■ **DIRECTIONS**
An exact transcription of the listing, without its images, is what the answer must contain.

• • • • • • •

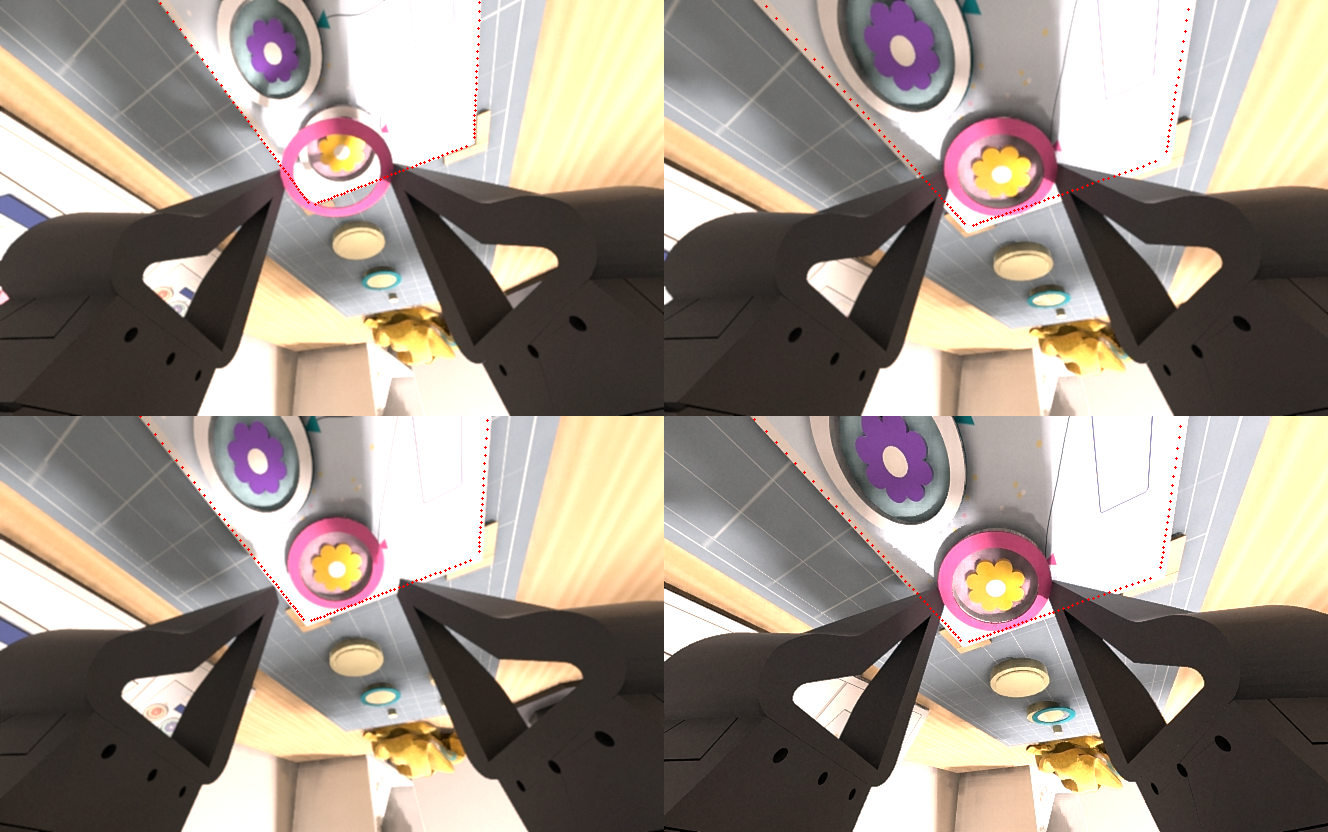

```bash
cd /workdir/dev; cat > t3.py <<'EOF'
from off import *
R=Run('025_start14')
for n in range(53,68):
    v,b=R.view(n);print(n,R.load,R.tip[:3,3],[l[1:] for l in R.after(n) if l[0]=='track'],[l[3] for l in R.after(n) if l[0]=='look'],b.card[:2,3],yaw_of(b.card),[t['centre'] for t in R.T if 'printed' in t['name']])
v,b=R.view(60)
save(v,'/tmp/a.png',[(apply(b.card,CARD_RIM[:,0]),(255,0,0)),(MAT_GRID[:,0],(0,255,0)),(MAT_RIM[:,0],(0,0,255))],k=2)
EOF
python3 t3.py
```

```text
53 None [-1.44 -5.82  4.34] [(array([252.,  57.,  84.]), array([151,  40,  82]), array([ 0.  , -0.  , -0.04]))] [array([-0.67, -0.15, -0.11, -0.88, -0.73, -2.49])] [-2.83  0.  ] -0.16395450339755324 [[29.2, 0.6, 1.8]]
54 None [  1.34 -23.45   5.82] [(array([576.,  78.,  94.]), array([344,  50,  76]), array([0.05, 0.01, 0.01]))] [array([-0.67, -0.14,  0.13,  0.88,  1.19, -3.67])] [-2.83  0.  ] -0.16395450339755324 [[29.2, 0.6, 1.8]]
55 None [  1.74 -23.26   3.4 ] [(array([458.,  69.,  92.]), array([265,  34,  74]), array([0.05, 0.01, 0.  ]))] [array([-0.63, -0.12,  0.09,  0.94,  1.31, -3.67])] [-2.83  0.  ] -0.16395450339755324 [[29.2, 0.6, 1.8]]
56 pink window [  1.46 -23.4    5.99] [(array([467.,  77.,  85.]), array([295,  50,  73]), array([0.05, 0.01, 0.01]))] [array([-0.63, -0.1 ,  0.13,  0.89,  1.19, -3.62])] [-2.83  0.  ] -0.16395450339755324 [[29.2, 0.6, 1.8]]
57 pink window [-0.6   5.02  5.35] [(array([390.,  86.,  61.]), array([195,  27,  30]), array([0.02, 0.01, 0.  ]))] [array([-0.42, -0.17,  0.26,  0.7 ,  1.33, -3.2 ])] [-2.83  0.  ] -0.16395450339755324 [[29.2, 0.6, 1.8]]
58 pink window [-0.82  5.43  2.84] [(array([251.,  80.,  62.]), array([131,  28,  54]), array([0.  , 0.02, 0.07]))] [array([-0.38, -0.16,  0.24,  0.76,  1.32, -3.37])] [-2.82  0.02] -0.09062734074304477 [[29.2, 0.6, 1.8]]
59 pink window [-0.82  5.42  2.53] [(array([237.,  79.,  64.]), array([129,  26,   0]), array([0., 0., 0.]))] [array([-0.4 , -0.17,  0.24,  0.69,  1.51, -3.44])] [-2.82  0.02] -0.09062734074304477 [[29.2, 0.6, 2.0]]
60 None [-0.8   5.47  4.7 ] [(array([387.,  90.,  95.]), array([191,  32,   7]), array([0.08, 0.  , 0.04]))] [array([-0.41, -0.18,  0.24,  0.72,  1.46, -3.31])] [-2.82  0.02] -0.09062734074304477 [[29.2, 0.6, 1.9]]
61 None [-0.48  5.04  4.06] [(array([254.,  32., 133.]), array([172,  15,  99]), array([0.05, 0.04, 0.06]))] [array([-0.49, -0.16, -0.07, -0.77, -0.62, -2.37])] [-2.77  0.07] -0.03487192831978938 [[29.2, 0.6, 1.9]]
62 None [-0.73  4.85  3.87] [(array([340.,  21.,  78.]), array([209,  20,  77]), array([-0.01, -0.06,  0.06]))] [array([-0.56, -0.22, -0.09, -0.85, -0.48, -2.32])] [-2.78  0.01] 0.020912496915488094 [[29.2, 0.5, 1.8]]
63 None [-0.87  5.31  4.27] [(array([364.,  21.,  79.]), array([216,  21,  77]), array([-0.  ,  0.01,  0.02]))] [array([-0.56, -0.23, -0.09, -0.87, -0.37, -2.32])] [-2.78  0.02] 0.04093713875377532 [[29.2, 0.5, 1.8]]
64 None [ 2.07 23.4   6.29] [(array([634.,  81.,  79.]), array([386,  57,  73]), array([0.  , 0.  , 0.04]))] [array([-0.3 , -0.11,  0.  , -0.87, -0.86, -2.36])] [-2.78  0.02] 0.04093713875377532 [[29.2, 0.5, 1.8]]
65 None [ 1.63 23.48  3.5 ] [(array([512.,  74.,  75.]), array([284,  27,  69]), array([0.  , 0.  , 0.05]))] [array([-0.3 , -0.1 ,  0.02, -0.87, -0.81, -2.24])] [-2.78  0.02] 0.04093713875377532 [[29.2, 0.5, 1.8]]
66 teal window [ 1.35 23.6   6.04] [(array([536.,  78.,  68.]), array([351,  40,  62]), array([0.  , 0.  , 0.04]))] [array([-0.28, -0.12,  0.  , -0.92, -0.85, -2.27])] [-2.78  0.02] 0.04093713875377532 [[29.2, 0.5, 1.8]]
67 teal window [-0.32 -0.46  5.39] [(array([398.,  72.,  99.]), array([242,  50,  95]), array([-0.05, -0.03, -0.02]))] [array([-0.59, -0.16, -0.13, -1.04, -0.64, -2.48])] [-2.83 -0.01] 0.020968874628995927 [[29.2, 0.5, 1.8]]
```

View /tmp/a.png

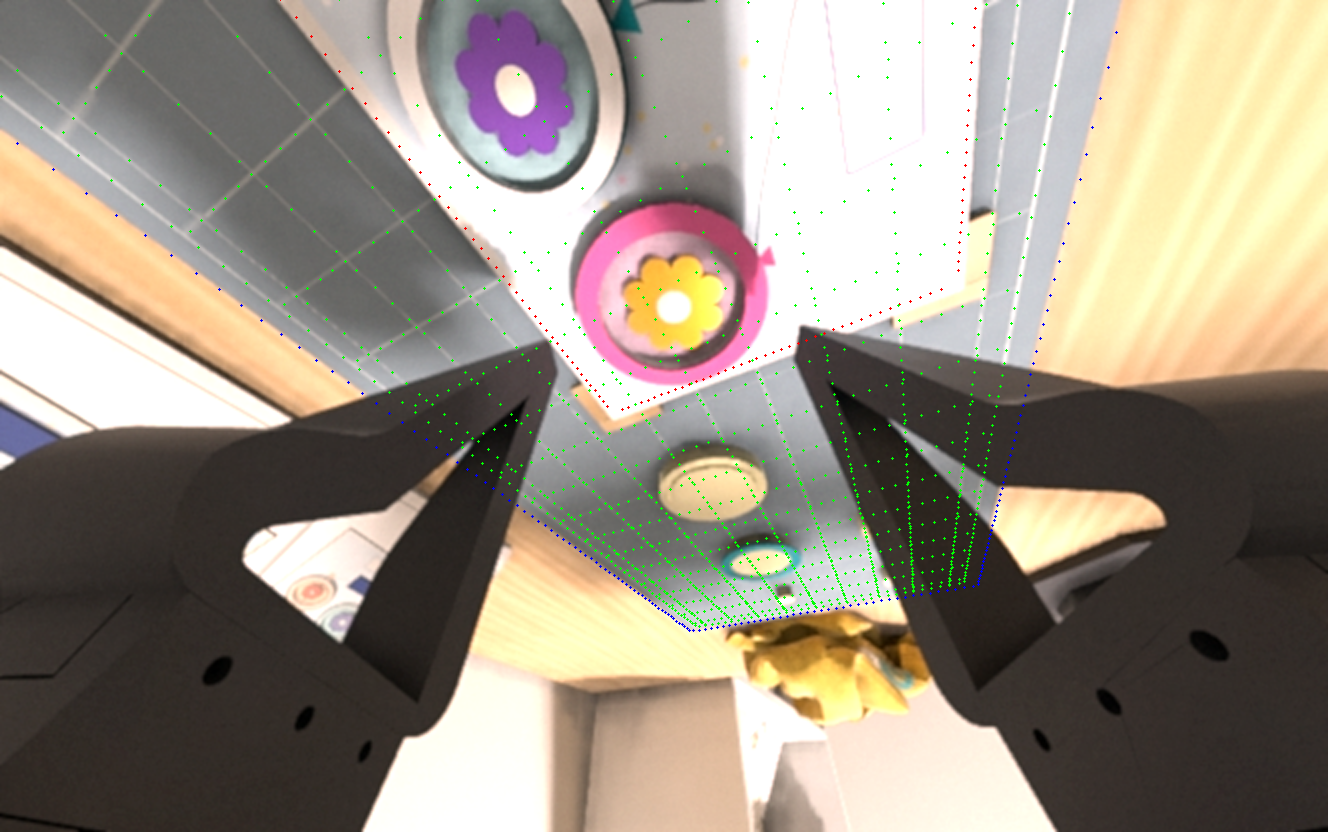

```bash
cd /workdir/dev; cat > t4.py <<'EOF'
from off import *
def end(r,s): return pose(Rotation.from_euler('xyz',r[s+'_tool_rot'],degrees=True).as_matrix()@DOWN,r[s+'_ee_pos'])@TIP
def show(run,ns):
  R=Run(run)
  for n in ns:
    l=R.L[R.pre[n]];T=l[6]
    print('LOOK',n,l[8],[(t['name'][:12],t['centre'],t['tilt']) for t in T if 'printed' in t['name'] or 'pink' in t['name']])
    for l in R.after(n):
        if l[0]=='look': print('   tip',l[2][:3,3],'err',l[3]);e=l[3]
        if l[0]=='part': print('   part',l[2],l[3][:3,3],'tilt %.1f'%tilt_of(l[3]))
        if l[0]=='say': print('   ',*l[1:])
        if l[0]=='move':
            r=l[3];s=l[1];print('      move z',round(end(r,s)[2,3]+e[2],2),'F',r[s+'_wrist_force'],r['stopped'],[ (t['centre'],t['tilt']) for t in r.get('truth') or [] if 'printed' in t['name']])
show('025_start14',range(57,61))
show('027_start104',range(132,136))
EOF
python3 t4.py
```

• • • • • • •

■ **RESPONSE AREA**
```bash
cd /workdir/dev; cat > t3.py <<'EOF'
from off import *
R=Run('025_start14')
for n in range(53,68):
    v,b=R.view(n);print(n,R.load,R.tip[:3,3],[l[1:] for l in R.after(n) if l[0]=='track'],[l[3] for l in R.after(n) if l[0]=='look'],b.card[:2,3],yaw_of(b.card),[t['centre'] for t in R.T if 'printed' in t['name']])
v,b=R.view(60)
save(v,'/tmp/a.png',[(apply(b.card,CARD_RIM[:,0]),(255,0,0)),(MAT_GRID[:,0],(0,255,0)),(MAT_RIM[:,0],(0,0,255))],k=2)
EOF
python3 t3.py
```

```text
53 None [-1.44 -5.82  4.34] [(array([252.,  57.,  84.]), array([151,  40,  82]), array([ 0.  , -0.  , -0.04]))] [array([-0.67, -0.15, -0.11, -0.88, -0.73, -2.49])] [-2.83  0.  ] -0.16395450339755324 [[29.2, 0.6, 1.8]]
54 None [  1.34 -23.45   5.82] [(array([576.,  78.,  94.]), array([344,  50,  76]), array([0.05, 0.01, 0.01]))] [array([-0.67, -0.14,  0.13,  0.88,  1.19, -3.67])] [-2.83  0.  ] -0.16395450339755324 [[29.2, 0.6, 1.8]]
55 None [  1.74 -23.26   3.4 ] [(array([458.,  69.,  92.]), array([265,  34,  74]), array([0.05, 0.01, 0.  ]))] [array([-0.63, -0.12,  0.09,  0.94,  1.31, -3.67])] [-2.83  0.  ] -0.16395450339755324 [[29.2, 0.6, 1.8]]
56 pink window [  1.46 -23.4    5.99] [(array([467.,  77.,  85.]), array([295,  50,  73]), array([0.05, 0.01, 0.01]))] [array([-0.63, -0.1 ,  0.13,  0.89,  1.19, -3.62])] [-2.83  0.  ] -0.16395450339755324 [[29.2, 0.6, 1.8]]
57 pink window [-0.6   5.02  5.35] [(array([390.,  86.,  61.]), array([195,  27,  30]), array([0.02, 0.01, 0.  ]))] [array([-0.42, -0.17,  0.26,  0.7 ,  1.33, -3.2 ])] [-2.83  0.  ] -0.16395450339755324 [[29.2, 0.6, 1.8]]
58 pink window [-0.82  5.43  2.84] [(array([251.,  80.,  62.]), array([131,  28,  54]), array([0.  , 0.02, 0.07]))] [array([-0.38, -0.16,  0.24,  0.76,  1.32, -3.37])] [-2.82  0.02] -0.09062734074304477 [[29.2, 0.6, 1.8]]
59 pink window [-0.82  5.42  2.53] [(array([237.,  79.,  64.]), array([129,  26,   0]), array([0., 0., 0.]))] [array([-0.4 , -0.17,  0.24,  0.69,  1.51, -3.44])] [-2.82  0.02] -0.09062734074304477 [[29.2, 0.6, 2.0]]
60 None [-0.8   5.47  4.7 ] [(array([387.,  90.,  95.]), array([191,  32,   7]), array([0.08, 0.  , 0.04]))] [array([-0.41, -0.18,  0.24,  0.72,  1.46, -3.31])] [-2.82  0.02] -0.09062734074304477 [[29.2, 0.6, 1.9]]
61 None [-0.48  5.04  4.06] [(array([254.,  32., 133.]), array([172,  15,  99]), array([0.05, 0.04, 0.06]))] [array([-0.49, -0.16, -0.07, -0.77, -0.62, -2.37])] [-2.77  0.07] -0.03487192831978938 [[29.2, 0.6, 1.9]]
62 None [-0.73  4.85  3.87] [(array([340.,  21.,  78.]), array([209,  20,  77]), array([-0.01, -0.06,  0.06]))] [array([-0.56, -0.22, -0.09, -0.85, -0.48, -2.32])] [-2.78  0.01] 0.020912496915488094 [[29.2, 0.5, 1.8]]
63 None [-0.87  5.31  4.27] [(array([364.,  21.,  79.]), array([216,  21,  77]), array([-0.  ,  0.01,  0.02]))] [array([-0.56, -0.23, -0.09, -0.87, -0.37, -2.32])] [-2.78  0.02] 0.04093713875377532 [[29.2, 0.5, 1.8]]
64 None [ 2.07 23.4   6.29] [(array([634.,  81.,  79.]), array([386,  57,  73]), array([0.  , 0.  , 0.04]))] [array([-0.3 , -0.11,  0.  , -0.87, -0.86, -2.36])] [-2.78  0.02] 0.04093713875377532 [[29.2, 0.5, 1.8]]
65 None [ 1.63 23.48  3.5 ] [(array([512.,  74.,  75.]), array([284,  27,  69]), array([0.  , 0.  , 0.05]))] [array([-0.3 , -0.1 ,  0.02, -0.87, -0.81, -2.24])] [-2.78  0.02] 0.04093713875377532 [[29.2, 0.5, 1.8]]
66 teal window [ 1.35 23.6   6.04] [(array([536.,  78.,  68.]), array([351,  40,  62]), array([0.  , 0.  , 0.04]))] [array([-0.28, -0.12,  0.  , -0.92, -0.85, -2.27])] [-2.78  0.02] 0.04093713875377532 [[29.2, 0.5, 1.8]]
67 teal window [-0.32 -0.46  5.39] [(array([398.,  72.,  99.]), array([242,  50,  95]), array([-0.05, -0.03, -0.02]))] [array([-0.59, -0.16, -0.13, -1.04, -0.64, -2.48])] [-2.83 -0.01] 0.020968874628995927 [[29.2, 0.5, 1.8]]
```

View /tmp/a.png


```bash
cd /workdir/dev; cat > t4.py <<'EOF'
from off import *
def end(r,s): return pose(Rotation.from_euler('xyz',r[s+'_tool_rot'],degrees=True).as_matrix()@DOWN,r[s+'_ee_pos'])@TIP
def show(run,ns):
  R=Run(run)
  for n in ns:
    l=R.L[R.pre[n]];T=l[6]
    print('LOOK',n,l[8],[(t['name'][:12],t['centre'],t['tilt']) for t in T if 'printed' in t['name'] or 'pink' in t['name']])
    for l in R.after(n):
        if l[0]=='look': print('   tip',l[2][:3,3],'err',l[3]);e=l[3]
        if l[0]=='part': print('   part',l[2],l[3][:3,3],'tilt %.1f'%tilt_of(l[3]))
        if l[0]=='say': print('   ',*l[1:])
        if l[0]=='move':
            r=l[3];s=l[1];print('      move z',round(end(r,s)[2,3]+e[2],2),'F',r[s+'_wrist_force'],r['stopped'],[ (t['centre'],t['tilt']) for t in r.get('truth') or [] if 'printed' in t['name']])
show('025_start14',range(57,61))
show('027_start104',range(132,136))
EOF
python3 t4.py
```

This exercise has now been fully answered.